Cycloptichorn wrote:
We WILL still be using oil for decades. The point isn't to replace it completely, but to use it when appropriate.
Then you do agree. And I would add we will be using oil because it is more efficient for certain uses, plain and simple.
Quote:Look; let's compromise. Look at the hybrid engines which have been coming out lately for cars. These really represent the infancy of the possibilities in this area; the next generation will be a lot more efficient then the current ones. The gains in mileage that we already see should be enough to prove to you that the electric engine is far more efficient for driving a car around! So much so that it's actually more efficient to have a gas engine power an electric one, then it is for the same gas engine to power the wheels directly. I can't think of better proof for my point then that.

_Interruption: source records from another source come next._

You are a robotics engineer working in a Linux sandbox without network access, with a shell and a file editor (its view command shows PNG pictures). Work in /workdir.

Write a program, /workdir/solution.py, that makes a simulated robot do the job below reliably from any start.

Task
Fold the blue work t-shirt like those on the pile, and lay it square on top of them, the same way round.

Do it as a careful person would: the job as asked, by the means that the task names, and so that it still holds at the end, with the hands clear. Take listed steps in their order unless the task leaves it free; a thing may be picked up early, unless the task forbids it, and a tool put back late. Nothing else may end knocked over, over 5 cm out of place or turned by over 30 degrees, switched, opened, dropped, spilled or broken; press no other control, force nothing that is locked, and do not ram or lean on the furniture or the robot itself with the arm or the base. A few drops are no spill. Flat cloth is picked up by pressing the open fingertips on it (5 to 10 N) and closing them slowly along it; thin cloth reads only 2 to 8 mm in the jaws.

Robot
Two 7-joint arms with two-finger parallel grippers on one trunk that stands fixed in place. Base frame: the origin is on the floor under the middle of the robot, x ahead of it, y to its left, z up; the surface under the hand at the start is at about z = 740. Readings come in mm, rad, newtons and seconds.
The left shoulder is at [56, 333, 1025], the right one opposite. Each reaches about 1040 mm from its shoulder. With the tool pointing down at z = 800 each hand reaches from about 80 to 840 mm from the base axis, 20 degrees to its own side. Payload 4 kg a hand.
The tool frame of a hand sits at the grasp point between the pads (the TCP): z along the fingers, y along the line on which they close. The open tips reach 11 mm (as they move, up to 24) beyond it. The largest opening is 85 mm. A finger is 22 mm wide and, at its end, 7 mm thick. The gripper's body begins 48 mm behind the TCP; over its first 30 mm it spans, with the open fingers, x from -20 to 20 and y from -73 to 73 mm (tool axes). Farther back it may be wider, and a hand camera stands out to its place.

I've never disagreed with hybrid cars, and just as I have always contended, it has been the market, private companies, that have propelled this technology, primarily because of rising fuel prices. No surprise, and I am fully in favor of this technology, and always have been. But hybrids are not the full answer. Even if every vehicle was a hybrid, oil is still required, and the demand will not precipitously decline. Fact is, we need to continue drilling for new supplies. I think hybrids are a transitional technology, but a good one that really has had little overall impact so far to be brutally honest, but could become more important with time.
Quote:Hybrids get better, and what you start seeing is oil as a backup to the electric engine. We are not short on oil at this point; there is a ton of it being drilled and pumped, not less then there used to be. Why increase drilling, when efficiency gains look to be as likely to reduce price and usage as drilling more oil would?
Cycloptichorn
Hybrids really just make oil become used in a vehicle more efficiently, but they do not replace oil as the primary energy source. And even if all vehicles are converted to battery rather than hybrid, you still need a primary energy source to charge the batteries, so we still have to go back to oil, natural gas, coal, wind, solar, and nuclear. Face it cyclops, wind and solar are of minor importance so far, they could grow as a complimentary source, but until a feasible method of energy storage is perfected, they will never supplant things like coal, oil, gas, or nuclear.
So back to the bottom line, we need to promote nuclear energy generation as our best hope to really affect the energy mix very soon. Wind and solar can compliment them more than they do now, and they are really pretty minor now, less than a percent or two I think.
I am trying to jog your opinions back to reality.